- Developer: Oliver Twins
- Publisher: Codemasters
- Composers: David Whittaker (ZX, CPC) Allister Brimble (Amiga)
- Series: Dizzy
- Platforms: Amiga, Amstrad CPC, Atari ST, Commodore 64, MS-DOS, Enterprise, Switch, ZX Spectrum
- Release: April 1989
- Genre: Maze
- Mode: Single-player

= Fast Food (1989 video game) =

Video game

Fast Food (sometimes referred to as Fast Food Dizzy) is the title of two slightly different maze video games in the vein of Pac-Man. Both feature Dizzy, who is an anthropomorphic egg designed by the British-born Oliver Twins.
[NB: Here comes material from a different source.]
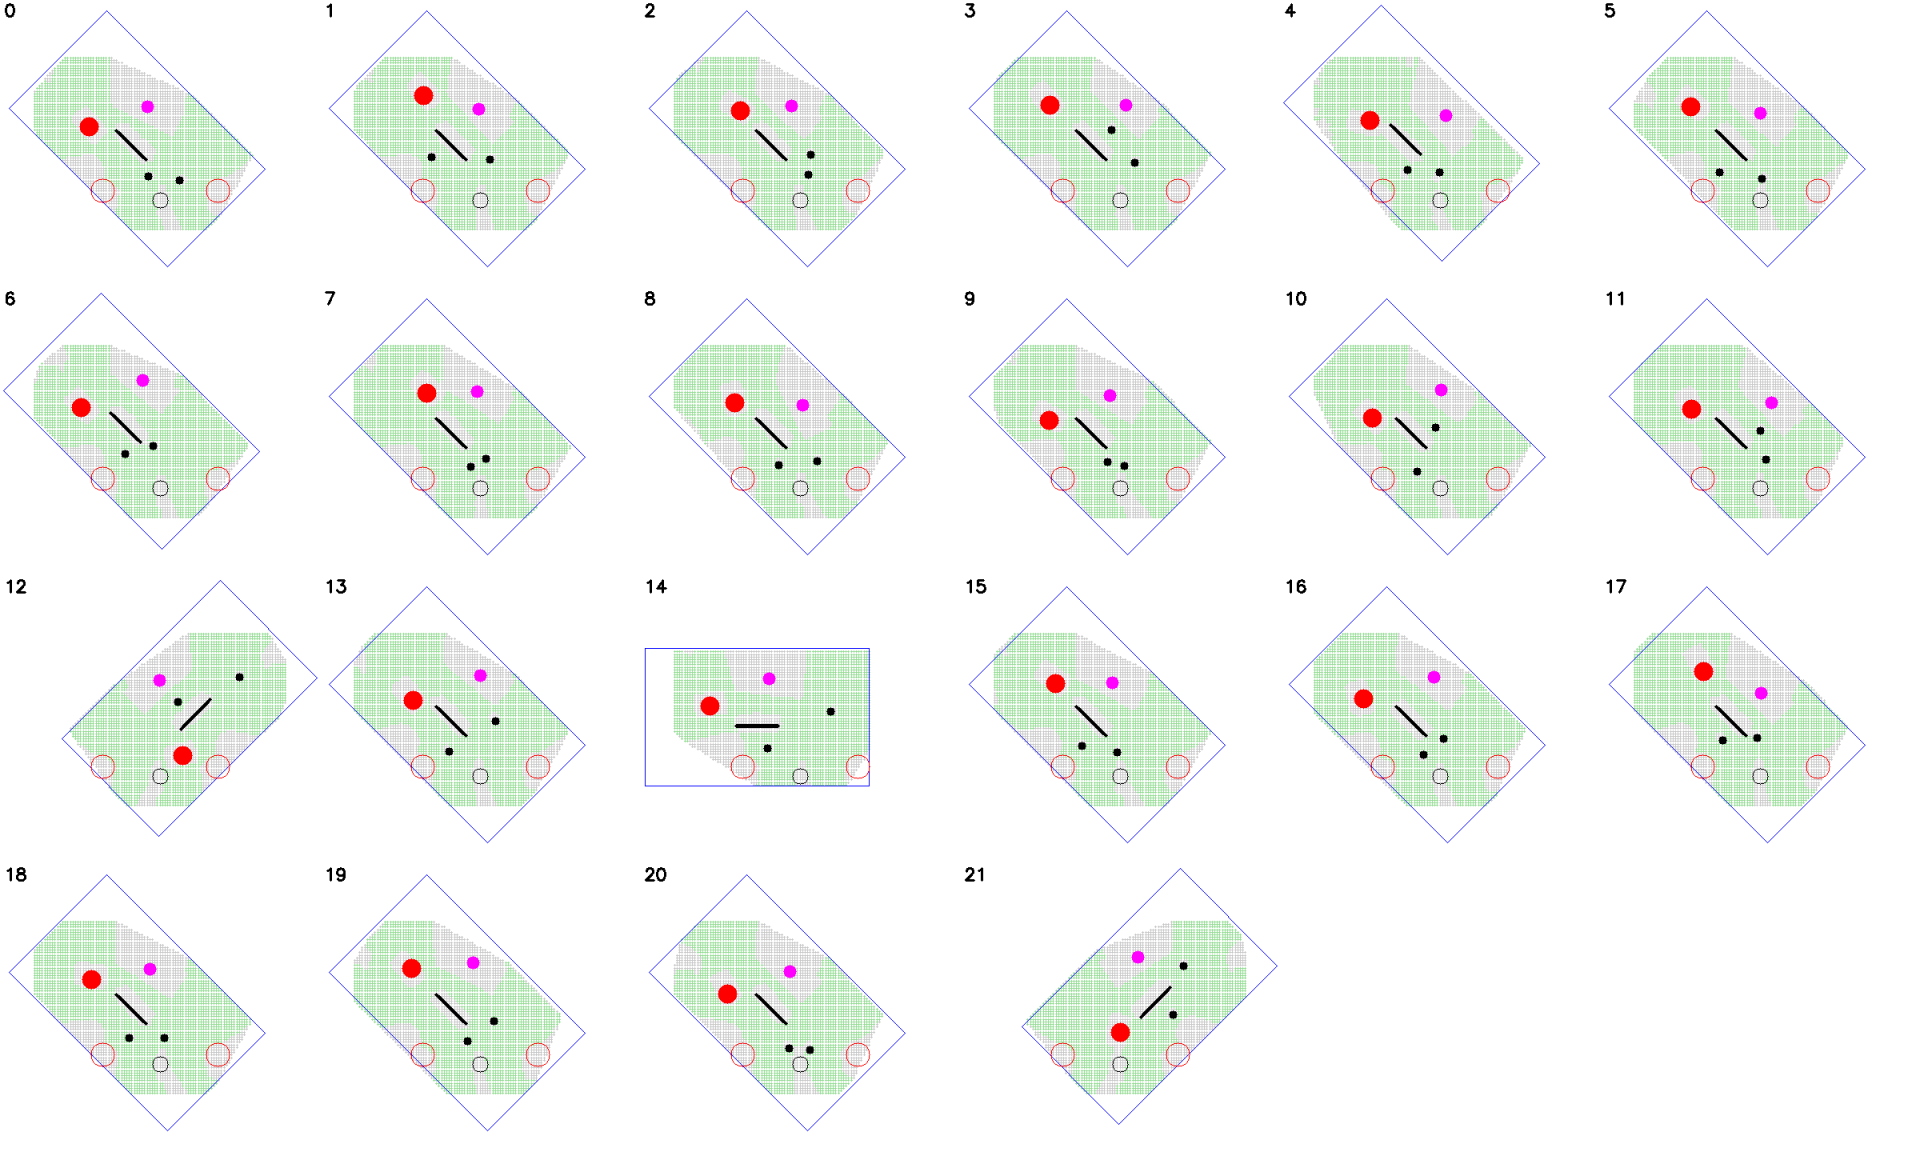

The game was originally released in April 1989 and published by Codemasters. It is the third title to feature Dizzy.

The 8-bit versions of the game were released for the ZX Spectrum, Commodore 64, and Amstrad CPC with mazes of abstract design. The 16-bit versions released for the Amiga, Atari ST and MS-DOS have environments that are identifiable as real-world locations such as gardens, harbours, and graveyards.

==Gameplay==
The goal in each maze is for Dizzy to gather all of the burgers, pizzas, and other food. Some food items move around the maze, either evading Dizzy or trying to meet him. Dizzy is pursued by four mushroom-like monsters: Bonzo, Wizza, Pippa, and Fido. Power-ups can be collected to either improve Dizzy or hurt the monsters. Some maze walls are breakable.

==Development==

Commodore 64 version

The game was playable within three days of work; the developers only took two more weeks to finalize the graphics, interface and music.

The game was originally to be a marketing tool for the Happy Eater chain of restaurants, but this idea was dropped during development and Dizzy was added to the game.

==Legacy==
A shortened, altered version of the game, entitled Easter Eggstravaganza Dizzy, was made available on Amiga Action and ST Action cover discs in May 1993. Completion of this game would give players a code which would allow them to enter a competition in the magazine.

In November 2020, a completely new version of Fast Food was released for the Nintendo Switch as Fast Food Dizzy. It was developed and published by the Oliver Twins on the FUZE program for the console.